View from the front line: How to reduce waiting times while keeping the human touch



Executive Summary

We spoke to Sarah Connelly, Deputy Medical Director for Unscheduled Care at Queen Mary’s, Sidcup Urgent Care Centre.
This site was one of the first sites to implement eTriage and have had over 150,000 submissions to date. We wanted to see how digital check-in and automated triage has impacted the staff and patients, and how the process of moving to this solution worked.
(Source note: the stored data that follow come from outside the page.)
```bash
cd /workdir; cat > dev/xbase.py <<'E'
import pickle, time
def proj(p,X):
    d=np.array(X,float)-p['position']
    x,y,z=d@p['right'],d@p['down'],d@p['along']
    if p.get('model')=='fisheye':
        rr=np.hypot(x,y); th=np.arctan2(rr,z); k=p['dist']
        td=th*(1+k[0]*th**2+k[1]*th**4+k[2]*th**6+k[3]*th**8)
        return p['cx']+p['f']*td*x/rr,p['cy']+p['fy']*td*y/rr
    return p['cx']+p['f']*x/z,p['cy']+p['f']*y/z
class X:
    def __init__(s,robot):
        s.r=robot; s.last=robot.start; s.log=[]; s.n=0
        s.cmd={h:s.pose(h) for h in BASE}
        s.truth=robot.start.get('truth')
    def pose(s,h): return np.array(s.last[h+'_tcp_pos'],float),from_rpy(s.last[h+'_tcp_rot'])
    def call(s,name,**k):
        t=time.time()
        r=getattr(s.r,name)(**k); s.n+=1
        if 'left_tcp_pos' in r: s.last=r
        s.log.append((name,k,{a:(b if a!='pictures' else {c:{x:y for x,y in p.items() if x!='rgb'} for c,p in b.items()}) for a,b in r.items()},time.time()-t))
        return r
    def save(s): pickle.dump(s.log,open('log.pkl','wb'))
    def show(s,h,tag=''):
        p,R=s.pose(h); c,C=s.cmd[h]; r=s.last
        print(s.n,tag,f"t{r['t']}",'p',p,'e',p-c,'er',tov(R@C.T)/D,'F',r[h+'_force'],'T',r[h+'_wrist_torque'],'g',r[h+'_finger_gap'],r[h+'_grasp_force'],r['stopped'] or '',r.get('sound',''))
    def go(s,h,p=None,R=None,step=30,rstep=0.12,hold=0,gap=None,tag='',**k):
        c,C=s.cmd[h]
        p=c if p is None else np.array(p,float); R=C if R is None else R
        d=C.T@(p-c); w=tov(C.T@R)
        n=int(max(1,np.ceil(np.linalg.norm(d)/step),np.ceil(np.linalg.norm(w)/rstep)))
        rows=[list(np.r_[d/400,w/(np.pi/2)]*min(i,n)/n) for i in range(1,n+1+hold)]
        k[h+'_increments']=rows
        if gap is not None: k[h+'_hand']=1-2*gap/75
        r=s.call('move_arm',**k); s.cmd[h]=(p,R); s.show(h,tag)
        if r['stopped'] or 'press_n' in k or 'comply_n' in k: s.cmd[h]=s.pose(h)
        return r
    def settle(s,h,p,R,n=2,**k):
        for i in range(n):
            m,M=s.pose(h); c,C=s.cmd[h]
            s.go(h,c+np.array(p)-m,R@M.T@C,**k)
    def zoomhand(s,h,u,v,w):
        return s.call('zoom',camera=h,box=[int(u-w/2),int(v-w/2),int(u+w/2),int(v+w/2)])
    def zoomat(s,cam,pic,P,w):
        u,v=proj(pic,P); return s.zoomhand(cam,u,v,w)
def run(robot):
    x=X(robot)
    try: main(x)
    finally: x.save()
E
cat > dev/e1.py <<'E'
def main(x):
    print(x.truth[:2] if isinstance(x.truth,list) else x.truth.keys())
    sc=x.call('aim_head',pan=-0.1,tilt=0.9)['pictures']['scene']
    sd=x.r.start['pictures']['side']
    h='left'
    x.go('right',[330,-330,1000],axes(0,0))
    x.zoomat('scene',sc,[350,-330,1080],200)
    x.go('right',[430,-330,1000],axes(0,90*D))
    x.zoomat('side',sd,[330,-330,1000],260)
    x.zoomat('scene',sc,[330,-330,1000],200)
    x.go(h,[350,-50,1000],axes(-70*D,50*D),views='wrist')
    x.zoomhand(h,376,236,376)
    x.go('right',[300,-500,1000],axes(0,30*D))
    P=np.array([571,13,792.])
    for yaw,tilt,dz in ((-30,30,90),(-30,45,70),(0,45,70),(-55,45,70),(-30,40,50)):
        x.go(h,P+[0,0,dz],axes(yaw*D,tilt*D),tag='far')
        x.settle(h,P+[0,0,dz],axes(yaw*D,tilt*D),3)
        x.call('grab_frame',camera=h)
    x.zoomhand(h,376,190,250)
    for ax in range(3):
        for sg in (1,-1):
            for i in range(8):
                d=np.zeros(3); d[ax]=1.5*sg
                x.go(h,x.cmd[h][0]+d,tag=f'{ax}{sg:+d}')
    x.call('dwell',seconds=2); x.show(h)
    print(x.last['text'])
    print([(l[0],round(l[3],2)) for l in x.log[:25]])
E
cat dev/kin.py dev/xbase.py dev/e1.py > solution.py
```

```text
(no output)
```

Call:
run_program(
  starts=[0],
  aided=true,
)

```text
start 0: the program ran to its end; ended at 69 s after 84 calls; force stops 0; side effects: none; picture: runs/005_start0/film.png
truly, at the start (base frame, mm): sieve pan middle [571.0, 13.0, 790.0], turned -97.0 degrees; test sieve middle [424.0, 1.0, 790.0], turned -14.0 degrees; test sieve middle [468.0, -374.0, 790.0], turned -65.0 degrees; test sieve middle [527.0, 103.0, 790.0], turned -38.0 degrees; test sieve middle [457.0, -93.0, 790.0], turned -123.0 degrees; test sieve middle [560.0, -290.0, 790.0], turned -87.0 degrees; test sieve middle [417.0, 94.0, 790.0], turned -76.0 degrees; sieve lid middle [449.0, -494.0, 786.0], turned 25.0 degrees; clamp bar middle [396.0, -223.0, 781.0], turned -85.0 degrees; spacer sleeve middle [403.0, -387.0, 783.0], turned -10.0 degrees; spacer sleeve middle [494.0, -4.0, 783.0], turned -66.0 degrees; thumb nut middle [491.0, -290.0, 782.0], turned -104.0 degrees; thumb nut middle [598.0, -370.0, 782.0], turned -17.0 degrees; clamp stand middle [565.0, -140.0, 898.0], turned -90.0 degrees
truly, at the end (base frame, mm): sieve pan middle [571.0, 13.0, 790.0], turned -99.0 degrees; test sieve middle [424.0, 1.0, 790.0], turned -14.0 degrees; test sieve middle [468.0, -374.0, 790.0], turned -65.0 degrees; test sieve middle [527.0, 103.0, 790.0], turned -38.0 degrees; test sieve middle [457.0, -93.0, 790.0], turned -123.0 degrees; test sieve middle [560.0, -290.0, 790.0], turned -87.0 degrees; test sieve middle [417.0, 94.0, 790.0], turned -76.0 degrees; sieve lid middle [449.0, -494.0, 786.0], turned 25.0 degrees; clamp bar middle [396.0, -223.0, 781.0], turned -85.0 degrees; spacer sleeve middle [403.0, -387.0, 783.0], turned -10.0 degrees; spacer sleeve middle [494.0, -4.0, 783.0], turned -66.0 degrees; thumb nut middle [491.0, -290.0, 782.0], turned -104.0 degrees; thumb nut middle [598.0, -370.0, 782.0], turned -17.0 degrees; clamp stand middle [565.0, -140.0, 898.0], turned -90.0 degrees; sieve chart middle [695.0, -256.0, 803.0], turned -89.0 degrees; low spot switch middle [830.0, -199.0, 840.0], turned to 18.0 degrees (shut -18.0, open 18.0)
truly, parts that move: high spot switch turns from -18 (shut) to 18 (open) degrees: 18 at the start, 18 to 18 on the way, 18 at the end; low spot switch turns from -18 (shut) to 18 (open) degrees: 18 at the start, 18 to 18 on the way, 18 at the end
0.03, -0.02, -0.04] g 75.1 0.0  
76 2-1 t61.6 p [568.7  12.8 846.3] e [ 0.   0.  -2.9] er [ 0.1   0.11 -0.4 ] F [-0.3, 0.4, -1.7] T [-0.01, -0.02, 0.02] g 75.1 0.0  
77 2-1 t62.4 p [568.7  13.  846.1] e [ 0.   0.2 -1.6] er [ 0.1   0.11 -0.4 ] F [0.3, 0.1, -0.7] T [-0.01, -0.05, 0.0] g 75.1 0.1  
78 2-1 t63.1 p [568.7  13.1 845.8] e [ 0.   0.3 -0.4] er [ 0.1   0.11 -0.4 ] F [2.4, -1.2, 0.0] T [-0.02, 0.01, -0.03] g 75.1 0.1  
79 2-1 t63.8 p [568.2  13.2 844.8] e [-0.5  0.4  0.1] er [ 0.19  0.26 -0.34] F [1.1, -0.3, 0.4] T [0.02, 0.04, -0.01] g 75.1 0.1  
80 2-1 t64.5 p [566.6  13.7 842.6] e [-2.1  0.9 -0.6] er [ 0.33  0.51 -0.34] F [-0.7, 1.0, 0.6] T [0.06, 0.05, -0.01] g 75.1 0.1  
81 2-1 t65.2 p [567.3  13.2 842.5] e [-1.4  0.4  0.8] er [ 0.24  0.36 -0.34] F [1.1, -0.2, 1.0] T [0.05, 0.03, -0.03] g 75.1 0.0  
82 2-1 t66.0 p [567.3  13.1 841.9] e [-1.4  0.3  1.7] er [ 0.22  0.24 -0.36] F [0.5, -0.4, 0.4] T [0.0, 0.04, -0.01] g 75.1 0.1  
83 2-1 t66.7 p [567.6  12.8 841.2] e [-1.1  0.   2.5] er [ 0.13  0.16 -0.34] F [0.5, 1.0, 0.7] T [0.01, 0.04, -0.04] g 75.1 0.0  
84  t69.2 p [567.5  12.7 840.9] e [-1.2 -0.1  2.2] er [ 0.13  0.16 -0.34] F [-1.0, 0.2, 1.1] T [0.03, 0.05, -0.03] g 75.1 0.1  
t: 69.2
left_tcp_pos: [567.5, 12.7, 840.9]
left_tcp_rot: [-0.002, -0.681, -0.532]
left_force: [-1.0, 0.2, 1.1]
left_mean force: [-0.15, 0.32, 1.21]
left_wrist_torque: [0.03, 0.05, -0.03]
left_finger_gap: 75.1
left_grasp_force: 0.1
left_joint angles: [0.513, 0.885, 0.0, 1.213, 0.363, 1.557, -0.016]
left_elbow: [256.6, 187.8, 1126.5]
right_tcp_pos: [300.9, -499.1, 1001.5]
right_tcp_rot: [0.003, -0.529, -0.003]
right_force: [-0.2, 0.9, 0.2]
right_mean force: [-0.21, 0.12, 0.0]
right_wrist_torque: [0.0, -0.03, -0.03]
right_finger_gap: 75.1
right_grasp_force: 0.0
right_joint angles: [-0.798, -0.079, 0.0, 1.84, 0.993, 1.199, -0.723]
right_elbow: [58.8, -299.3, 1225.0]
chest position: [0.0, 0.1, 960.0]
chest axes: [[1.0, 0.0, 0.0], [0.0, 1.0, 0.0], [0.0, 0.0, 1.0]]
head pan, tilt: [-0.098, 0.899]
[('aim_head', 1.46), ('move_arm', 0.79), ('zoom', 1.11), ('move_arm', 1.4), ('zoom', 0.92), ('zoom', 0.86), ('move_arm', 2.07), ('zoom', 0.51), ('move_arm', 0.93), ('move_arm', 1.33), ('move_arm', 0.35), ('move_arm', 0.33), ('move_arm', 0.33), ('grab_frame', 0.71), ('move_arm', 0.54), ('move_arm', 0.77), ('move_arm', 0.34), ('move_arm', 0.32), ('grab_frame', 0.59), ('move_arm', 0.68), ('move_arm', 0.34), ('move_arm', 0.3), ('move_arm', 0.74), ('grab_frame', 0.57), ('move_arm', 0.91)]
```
You can’t doubt the robustness of what Triage has been through to get where it is and the clinical governance that is behind every template.

Sarah Connelly

eTriage FAQs

What is eTriage:

eTriage is a digital triage solution for NHS Emergency Departments and Urgent Care Centres, developed by clinicians. eTriage was designed to automatically check-in and prioritise (triage) patients upon arrival to an emergency department. eTriage speeds up the streaming process, identifies sick patients earlier, reducing the waiting time and time to treatment within the department and delivering improved patient journeys.

How does eTriage work?

Patients enter their own clinical history on tablets eTriage automatically books in and triages your patients by clinical need, ensuring your clinicians deliver the right care to the right cases.

Is eTriage safe?

eTriage has been designed by NHS clinicians and triages patients within 4 minutes of arrival. As patients provide their history and check-in at the same time, clinical staff are better informed of the patient’s condition as soon as they complete the eTriage form. Automatic triage into 5 priority categories (Manchester Triage), with alerts integrating into the clinical system, allows urgent patients to be flagged to clinical staff and attended to first.